Ever since having written my graduation thesis on Yu Kilchun (1856–1914), who was accepted as a student at Keiō Gijuku by Fukuzawa and became the first Korean to study in Japan in modern times, I have been studying reformists in modern Korea, who were known as the Enlightenment faction. In my capacity as a specialist in modern Korean history, in this book I classify and analyze Fukuzawa’s writings about Korea until his final years, including some not included in his complete works, and I do so on the basis of a periodization that broadly divides the “situational structure” in East Asia at the time into four periods.
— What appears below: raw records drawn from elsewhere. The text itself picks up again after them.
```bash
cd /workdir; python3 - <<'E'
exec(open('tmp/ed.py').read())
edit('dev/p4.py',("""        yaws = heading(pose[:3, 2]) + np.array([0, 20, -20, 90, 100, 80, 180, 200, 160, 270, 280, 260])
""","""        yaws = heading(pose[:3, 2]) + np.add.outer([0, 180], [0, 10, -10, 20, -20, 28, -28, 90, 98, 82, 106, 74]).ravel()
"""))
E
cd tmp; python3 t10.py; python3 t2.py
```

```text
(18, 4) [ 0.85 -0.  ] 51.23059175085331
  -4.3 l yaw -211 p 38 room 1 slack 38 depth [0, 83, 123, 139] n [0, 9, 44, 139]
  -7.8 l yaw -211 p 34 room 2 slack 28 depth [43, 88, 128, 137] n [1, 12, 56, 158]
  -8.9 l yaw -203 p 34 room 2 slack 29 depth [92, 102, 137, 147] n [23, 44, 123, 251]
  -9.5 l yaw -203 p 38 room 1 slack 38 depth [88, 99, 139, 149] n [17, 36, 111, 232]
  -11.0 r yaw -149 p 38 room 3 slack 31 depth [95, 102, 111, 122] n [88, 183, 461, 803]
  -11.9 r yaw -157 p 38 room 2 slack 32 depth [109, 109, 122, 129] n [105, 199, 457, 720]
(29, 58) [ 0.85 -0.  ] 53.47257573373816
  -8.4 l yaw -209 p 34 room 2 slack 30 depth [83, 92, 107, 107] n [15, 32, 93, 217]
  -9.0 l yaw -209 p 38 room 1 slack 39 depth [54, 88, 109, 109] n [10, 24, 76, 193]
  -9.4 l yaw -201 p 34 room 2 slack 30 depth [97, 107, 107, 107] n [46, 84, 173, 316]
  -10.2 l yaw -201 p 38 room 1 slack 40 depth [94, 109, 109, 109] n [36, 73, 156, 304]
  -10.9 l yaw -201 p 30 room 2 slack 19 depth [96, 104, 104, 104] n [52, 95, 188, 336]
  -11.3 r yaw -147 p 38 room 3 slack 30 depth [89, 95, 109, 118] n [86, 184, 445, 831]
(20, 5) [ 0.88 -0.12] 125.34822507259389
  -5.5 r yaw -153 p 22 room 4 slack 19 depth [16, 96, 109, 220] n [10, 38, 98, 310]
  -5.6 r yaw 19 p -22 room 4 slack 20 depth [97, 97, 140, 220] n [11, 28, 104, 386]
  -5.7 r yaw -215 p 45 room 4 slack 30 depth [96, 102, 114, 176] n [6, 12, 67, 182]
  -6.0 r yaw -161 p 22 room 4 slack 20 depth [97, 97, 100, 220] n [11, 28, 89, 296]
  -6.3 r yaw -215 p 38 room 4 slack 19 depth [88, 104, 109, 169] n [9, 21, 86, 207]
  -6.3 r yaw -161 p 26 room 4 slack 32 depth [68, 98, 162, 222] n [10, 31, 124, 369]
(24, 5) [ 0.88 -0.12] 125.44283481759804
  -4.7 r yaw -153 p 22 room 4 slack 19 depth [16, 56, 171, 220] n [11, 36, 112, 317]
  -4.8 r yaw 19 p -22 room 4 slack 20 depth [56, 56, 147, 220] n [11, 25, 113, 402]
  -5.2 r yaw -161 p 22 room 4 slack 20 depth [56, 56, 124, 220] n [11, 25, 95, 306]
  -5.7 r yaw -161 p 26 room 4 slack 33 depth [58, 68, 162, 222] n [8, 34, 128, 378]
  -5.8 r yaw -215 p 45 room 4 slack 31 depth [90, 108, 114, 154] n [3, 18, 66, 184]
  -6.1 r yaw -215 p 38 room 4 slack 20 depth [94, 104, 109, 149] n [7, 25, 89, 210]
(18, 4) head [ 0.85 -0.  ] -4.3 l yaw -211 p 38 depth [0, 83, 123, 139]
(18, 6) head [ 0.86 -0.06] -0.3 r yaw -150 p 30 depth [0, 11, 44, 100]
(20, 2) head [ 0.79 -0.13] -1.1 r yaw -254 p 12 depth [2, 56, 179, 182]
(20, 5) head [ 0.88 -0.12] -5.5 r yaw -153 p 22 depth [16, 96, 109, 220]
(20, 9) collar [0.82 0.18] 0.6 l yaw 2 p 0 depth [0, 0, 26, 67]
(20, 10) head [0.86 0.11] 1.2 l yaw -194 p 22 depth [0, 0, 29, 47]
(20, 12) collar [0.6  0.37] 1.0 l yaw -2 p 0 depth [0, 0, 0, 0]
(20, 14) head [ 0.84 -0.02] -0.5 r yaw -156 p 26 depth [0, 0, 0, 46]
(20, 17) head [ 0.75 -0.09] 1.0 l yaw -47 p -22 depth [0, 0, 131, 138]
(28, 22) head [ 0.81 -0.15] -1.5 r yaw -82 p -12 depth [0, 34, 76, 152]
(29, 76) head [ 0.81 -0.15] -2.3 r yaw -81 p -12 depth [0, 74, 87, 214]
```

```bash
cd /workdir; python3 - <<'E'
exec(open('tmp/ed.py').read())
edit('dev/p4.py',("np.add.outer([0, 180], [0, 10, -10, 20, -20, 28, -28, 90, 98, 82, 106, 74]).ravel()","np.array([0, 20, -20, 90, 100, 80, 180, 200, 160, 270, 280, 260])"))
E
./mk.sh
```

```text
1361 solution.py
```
In particular, by paying special attention to moves on the Korean side by, for example, the Enlightenment faction with whom Fukuzawa had close connections, I have, I believe, been able to present an assessment different from past assessments regarding his views on Korea that have been considered “problematic,” such as, in addition to “On Leaving Asia,” “Congratulating the Korean People on the Downfall of Their Country” (13 August 1885) and “The War between Japan and China Is a War between Civilization and Barbarism” (29 July 1894).
 
The “situational structure” of East Asia that continued for more than a hundred years after the Sino-Japanese War, which Fukuzawa described as a war between civilization and barbarism, is now undergoing major changes. Although this book does not directly discuss international relations in present-day East Asia, Japan-Korea relations at the time of Fukuzawa, when the Sinocentric world was experiencing enormous change, may provide a perspective for relativizing in historical terms relations between present-day Japan and its neighbours. Of course, in order to truly close in on the “situational structure” as understood by Fukuzawa, it will be necessary to undertake further evidential research based on historical sources, dealing, for example, with Fukuzawa’s network in regard to Korea and the information that he obtained from it. This is a task for the future.